50 milyon nüfuslu Güney Kore ile 25 milyon nüfuslu Kuzey Kore arasındaki farklar çarpıçı. Serbest piyasa ekonomisini ve çoğulcu serbest seçim sistemini uygulayan Güney ile katı komünist ekonomisi ve tek partili totaliter sistemi ile Kuzey birbirinden çok farklı. G-20 üyesi olan Güney Kore (kişi başına milli geliri 30 bin doları aşan) büyük bir ekonomi ve demokratik bir siyasi sistem kurmayı başarırken, Kuzey Kore bugün dünyadaki en kapalı ekonomik ve (iktidarın fiilen babadan oğula geçtiği) siyasal sistemlerden birine sahip.

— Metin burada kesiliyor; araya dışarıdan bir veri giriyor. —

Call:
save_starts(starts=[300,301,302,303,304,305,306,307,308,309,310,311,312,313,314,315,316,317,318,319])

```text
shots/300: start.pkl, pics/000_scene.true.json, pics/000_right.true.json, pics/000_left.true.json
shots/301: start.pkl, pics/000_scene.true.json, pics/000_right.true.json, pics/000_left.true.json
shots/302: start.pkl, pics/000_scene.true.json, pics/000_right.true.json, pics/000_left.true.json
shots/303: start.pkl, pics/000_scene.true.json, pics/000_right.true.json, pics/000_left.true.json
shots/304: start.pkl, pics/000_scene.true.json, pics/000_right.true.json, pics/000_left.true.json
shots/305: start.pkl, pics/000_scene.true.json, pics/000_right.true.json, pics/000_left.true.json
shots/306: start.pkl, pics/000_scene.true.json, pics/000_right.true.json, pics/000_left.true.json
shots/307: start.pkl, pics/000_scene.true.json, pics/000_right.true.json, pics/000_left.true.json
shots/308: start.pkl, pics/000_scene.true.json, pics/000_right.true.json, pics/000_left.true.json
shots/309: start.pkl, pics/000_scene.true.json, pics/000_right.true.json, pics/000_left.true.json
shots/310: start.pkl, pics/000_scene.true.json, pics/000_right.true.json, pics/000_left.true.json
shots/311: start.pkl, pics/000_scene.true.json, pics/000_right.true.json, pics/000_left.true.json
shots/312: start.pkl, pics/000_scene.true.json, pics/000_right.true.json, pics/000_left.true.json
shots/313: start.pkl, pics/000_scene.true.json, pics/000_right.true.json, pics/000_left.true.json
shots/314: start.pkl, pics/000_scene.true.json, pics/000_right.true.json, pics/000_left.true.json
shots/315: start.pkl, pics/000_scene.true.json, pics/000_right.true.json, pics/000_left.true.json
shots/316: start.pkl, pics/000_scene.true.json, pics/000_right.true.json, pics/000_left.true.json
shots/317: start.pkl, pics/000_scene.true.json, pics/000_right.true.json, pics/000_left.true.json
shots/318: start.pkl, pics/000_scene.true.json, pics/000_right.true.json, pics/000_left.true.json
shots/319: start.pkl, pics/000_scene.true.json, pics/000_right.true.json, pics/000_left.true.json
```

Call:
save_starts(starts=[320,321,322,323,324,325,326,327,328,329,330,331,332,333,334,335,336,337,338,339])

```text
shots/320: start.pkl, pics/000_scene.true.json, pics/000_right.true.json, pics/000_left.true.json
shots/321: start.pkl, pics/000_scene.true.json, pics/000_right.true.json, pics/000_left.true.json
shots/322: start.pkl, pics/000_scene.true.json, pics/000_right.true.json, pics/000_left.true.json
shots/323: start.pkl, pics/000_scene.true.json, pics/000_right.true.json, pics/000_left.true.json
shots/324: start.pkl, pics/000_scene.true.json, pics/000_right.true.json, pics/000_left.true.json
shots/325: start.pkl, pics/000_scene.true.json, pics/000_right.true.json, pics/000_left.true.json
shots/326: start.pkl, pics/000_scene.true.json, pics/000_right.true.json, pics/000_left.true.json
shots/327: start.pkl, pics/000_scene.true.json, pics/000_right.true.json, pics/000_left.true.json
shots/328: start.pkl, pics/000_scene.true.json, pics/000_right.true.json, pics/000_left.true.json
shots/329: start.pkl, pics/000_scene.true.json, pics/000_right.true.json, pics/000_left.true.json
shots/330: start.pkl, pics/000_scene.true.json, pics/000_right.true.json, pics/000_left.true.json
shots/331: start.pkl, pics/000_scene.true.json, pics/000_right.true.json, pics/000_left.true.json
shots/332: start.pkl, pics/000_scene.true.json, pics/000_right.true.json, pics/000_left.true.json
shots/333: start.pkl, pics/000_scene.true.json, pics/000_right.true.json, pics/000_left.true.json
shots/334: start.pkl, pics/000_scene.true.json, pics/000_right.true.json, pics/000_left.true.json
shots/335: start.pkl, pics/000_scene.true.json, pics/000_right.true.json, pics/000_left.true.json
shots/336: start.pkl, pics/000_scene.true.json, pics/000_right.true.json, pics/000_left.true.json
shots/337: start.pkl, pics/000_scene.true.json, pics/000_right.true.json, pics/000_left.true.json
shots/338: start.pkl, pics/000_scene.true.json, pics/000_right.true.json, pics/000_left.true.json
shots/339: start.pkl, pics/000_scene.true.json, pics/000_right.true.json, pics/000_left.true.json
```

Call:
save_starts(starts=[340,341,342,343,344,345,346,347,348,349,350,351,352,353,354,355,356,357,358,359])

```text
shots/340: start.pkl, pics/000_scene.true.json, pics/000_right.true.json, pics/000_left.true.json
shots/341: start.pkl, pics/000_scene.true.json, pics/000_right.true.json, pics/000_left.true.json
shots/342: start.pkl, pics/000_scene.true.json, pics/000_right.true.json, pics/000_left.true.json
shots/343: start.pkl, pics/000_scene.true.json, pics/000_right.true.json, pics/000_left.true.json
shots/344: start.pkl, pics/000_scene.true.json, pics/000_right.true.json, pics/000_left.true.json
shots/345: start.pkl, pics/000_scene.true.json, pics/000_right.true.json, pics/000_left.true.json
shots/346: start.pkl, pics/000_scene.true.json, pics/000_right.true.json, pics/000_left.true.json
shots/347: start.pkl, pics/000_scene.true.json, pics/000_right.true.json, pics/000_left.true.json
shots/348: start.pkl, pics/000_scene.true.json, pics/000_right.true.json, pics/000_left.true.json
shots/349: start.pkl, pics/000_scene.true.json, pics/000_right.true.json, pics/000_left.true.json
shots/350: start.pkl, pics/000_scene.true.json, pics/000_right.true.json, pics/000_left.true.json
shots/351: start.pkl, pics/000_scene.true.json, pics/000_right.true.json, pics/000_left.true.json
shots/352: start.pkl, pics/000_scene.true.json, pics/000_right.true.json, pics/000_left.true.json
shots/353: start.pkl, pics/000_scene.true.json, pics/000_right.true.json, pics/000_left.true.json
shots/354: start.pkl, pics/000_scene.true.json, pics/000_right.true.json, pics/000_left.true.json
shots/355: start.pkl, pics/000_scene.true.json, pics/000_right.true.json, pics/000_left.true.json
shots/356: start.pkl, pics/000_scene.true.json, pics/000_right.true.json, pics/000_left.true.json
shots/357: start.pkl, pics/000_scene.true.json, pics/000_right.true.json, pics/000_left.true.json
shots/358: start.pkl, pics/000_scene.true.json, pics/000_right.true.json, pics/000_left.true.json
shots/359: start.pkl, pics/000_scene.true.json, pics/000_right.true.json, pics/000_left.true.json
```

Konuya Kore yarımadasındaki askeri dengeler açısından bakarsak durum oldukça farklı. Önemli bir askeri güç olan ve şimdi de kitle imha silahlarına sahip olan Pyongyang sadece Güney Kore için değil, Vaşington’un bölgedeki en yakın müttefiki Japonya ve hatta ABD’nin kendisi için bir tehdit oluşturuyor. Küresel olarak ekonomik ve siyasi önemi her geçen gün artan Çin’le birlikte değerlendirildiğinde Kuzey Kore, Uzak Doğu ve Pasifik Bölgesi’ndeki dengelerin ABD aleyhine dönmesinde rol oynuyor.
Vaşington Uzak Doğu ve Pasifik bölgesindeki başat statüsünü devam ettirebilmek amacıyla bölgede büyük güç bulundurmaya devam ediyor. ABD’nin Japonya’da 40, Güney Kore’de 35 bin civarında askeri, hava ve deniz üsleri var. ABD Güney Kore ve Japonya ile bölgede sıklıkla askeri manevralar gerçekleştiriyor. ABD ayrıca bölgedeki (özel statüyle kendisine bağlı) Guam Adası’nı adeta kalıcı bir “uçak gemisi” gibi kullanıyor. Kore yarımadasına 3 bin kilometre kadar uzaklıktaki Guam’da ABD’nin önemli hava ve deniz üsleri ve çok sayıda askeri bulunuyor.
ABD kadar olmasa da, Çin ve Rusya’nın da Kuzey Kore’nin kitle imha silahlarını geliştirmesinden ve füze programlarından çok da memnun olmadıklarını, özellikle Pyongyang’ın (zamansız) tek başına hareket etme “ içgüdülerinden” rahatsızlık duyduklarını söylemek mümkün. “Büyük” ülkelerin kitle imha silahlarının yayılmasının önlenmesi konusunda (bir ölçüye ve yere kadar) birlikte hareket edebildiklerini izliyoruz. Bu, Kuzey Kore için olduğu kadar, bir kitle imha silahları yarışının patlama potansiyelinin çok yüksek olduğu Orta Doğu bölgesi için de geçerli.